Fragen und Antworten zur Kabinettsumbildung Stühlerücken, Ersatzfrau oder Nachbesetzung in der Union

Berlin · Fragt man derzeit auf der Unionsseite der Bundesregierung nach einer Kabinettsumbildung, gibt es immer nur eine Antwort: Vor der Wahl von Ursula von der Leyen zur neuen EU-Kommissionspräsidentin nächste Woche wird gar nichts passieren.

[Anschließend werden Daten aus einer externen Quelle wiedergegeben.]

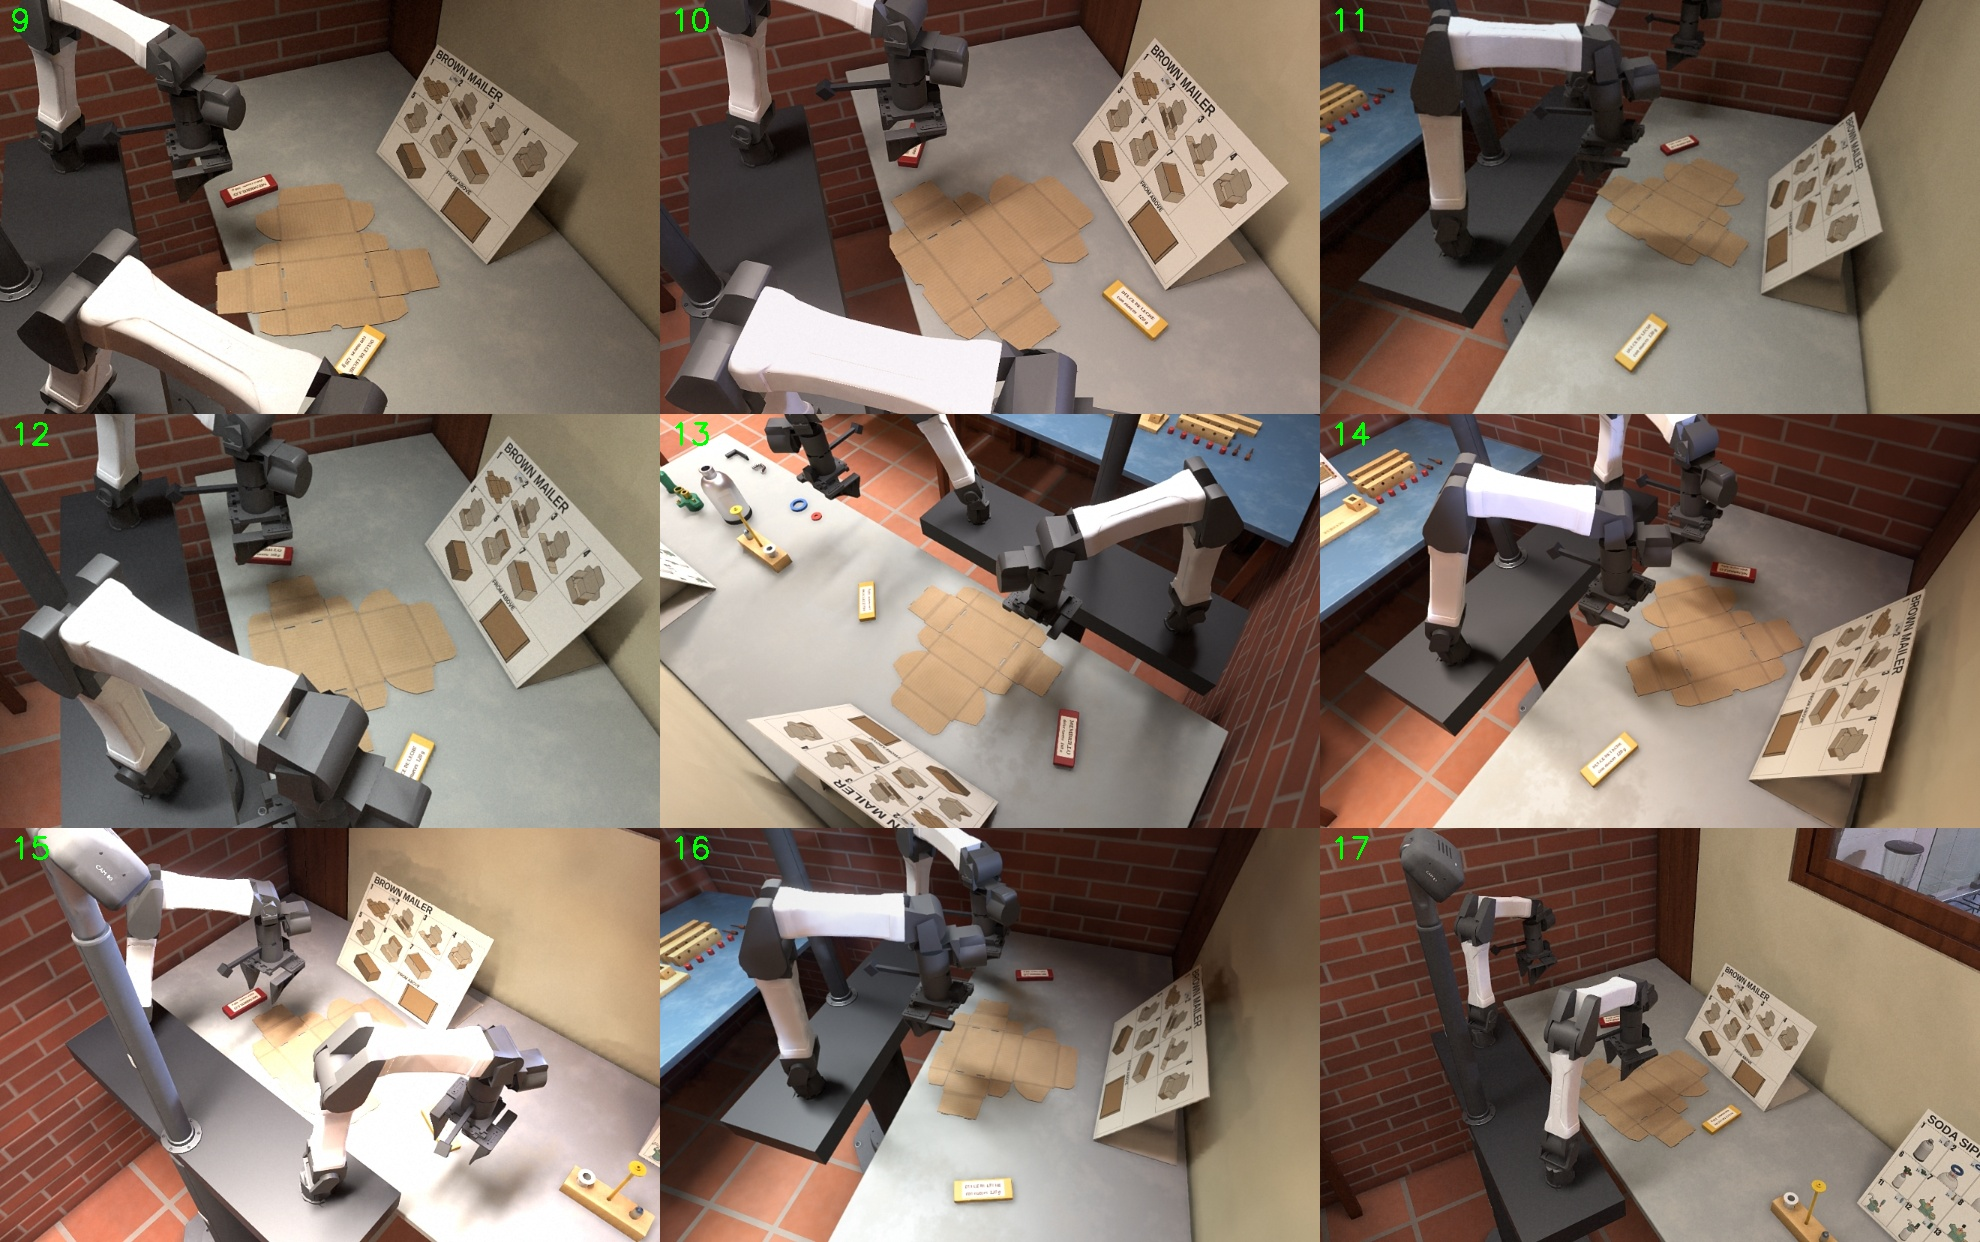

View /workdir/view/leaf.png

Und dann?

 Das Namensschild von Ursula von der Leyen vor der Sitzung des Bundeskabinetts im Bundeskanzleramt (Archivbild).

Das Namensschild von Ursula von der Leyen vor der Sitzung des Bundeskabinetts im Bundeskanzleramt (Archivbild).

Foto: dpa/Kay Nietfeld

Vorher sei es unsinnig, Entscheidungen zu treffen, heißt es in der Union, schon weil im Falle eines Scheiterns der CDU-Politikerin im europäischen Parlament Kandidaten beschädigt werden könnten. Von der Leyen würde ihr Amt ohnehin erst am 1. November antreten. Dennoch ist das Rätselraten munter im Gange, wer bei einem Wechsel der Niedersächsin auf Unionsseite ins Bundeskabinett nachrücken könnte.

DIE DIREKTE NACHBESETZUNG

Der einfachste Weg wäre es für Kanzlerin Angela Merkel, einen neuen Verteidigungsminister zu benennen. Merkel wird diese Entscheidung dabei nicht alleine treffen. CDU-Chefin Annegret Kramp-Karrenbauer hat bereits betont, dass solche Entscheidungen gemeinsam gefällt würden.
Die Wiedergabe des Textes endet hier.